The investigation into the crash, Greece's worst aviation diaster, is focusing on a problem with the air supply which may have led to the rapid death of the pilots of the Helios Airways twin-engine plane and probably most of the passengers.
"It seems that the deceased, in most cases, although not all, expired before the crash," said interior minister Prokopis Pavlopoulos, though he cautioned that it was "something we will have to confirm". 'Frozen' bodies
Though the recordings of the cockpit conversations have yet to be examined, the report of two Greek F-16 fighter pilots shadowing the Helios airliner points to a desperate effort to grab the plane's controls moments before the fall.
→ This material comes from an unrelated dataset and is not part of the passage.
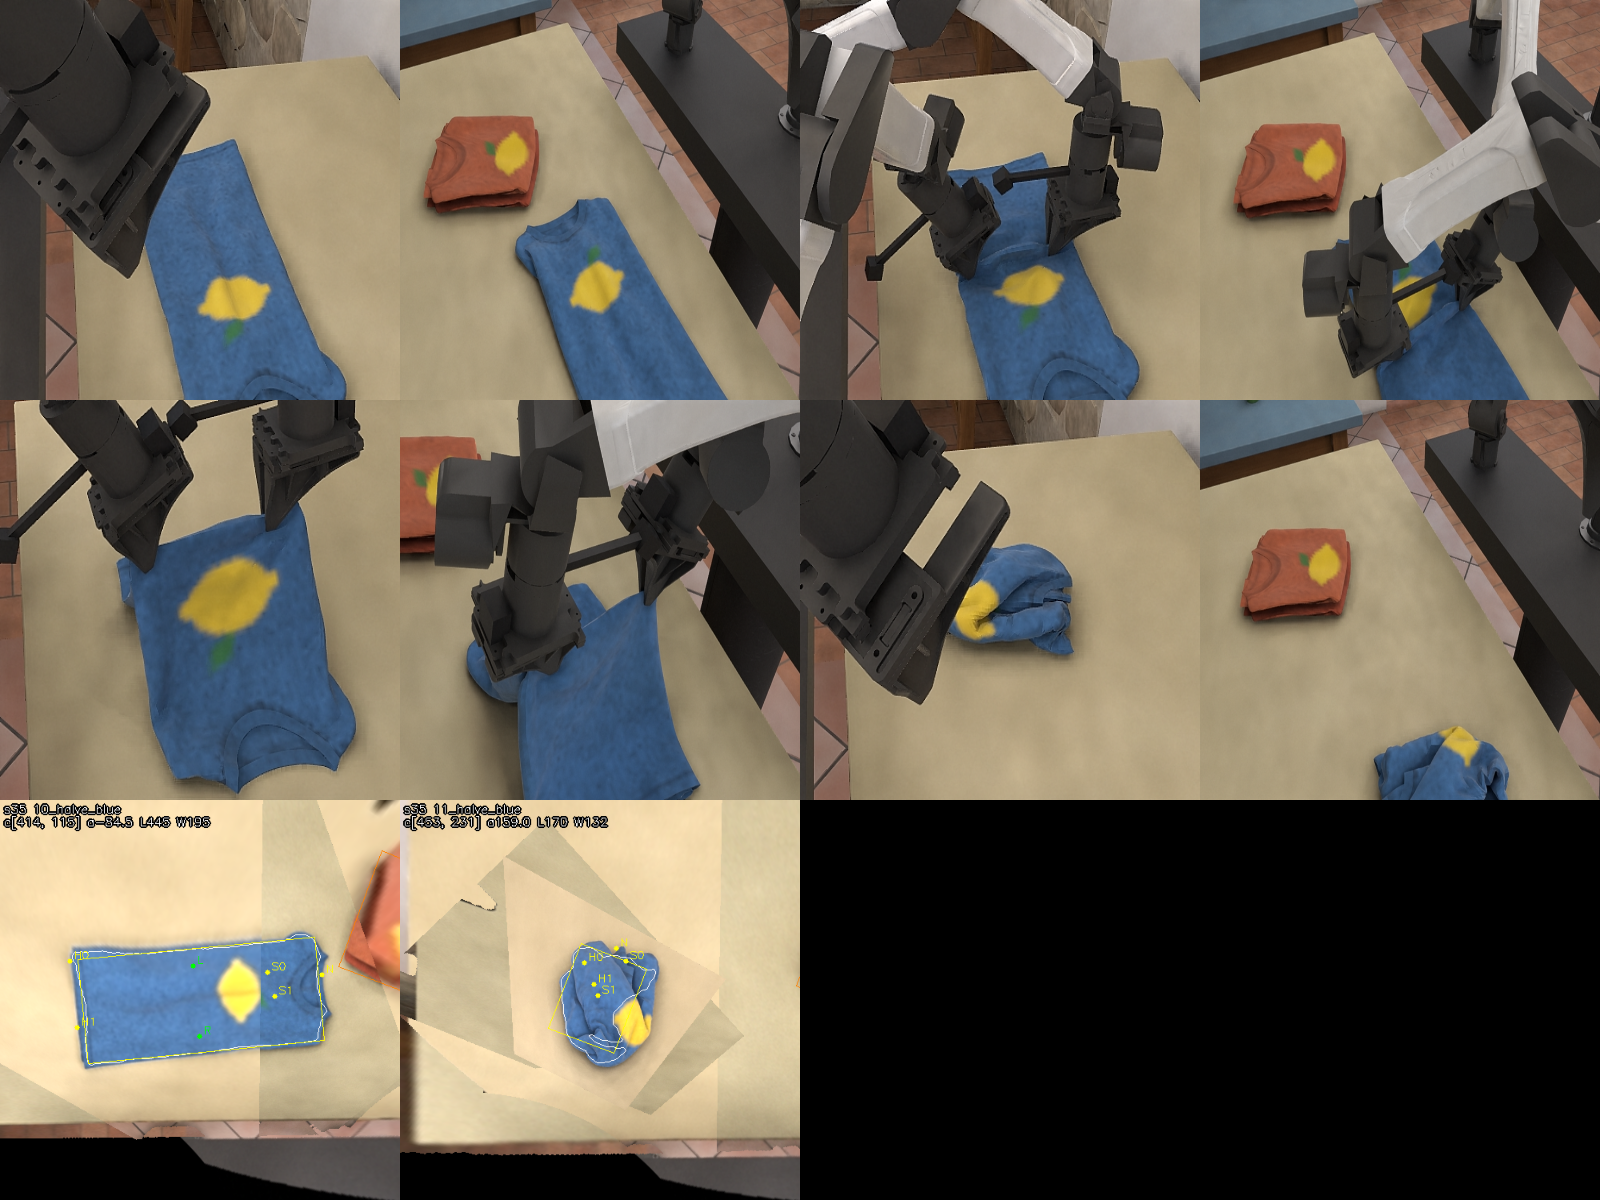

Asked about press reports that rescuers found that the bodies of the crash victims were frozen, Koutsaftis said that his medical team had not certified that.
"Even if the bodies were frozen, it is impossible to certify that immediately, the corpses having been exposed to sunlight and the flames" of the fire that broke out after the plane smashed into a wooded hillside outside Athens, where the Helios plane coming from Cyprus had a stopover before continuing to the Czech capital of Prague.
Rescuers so far have recovered 118 bodies of which about 30 were not recognisable and will have to be identified by DNA analysis, the Greek health ministry said.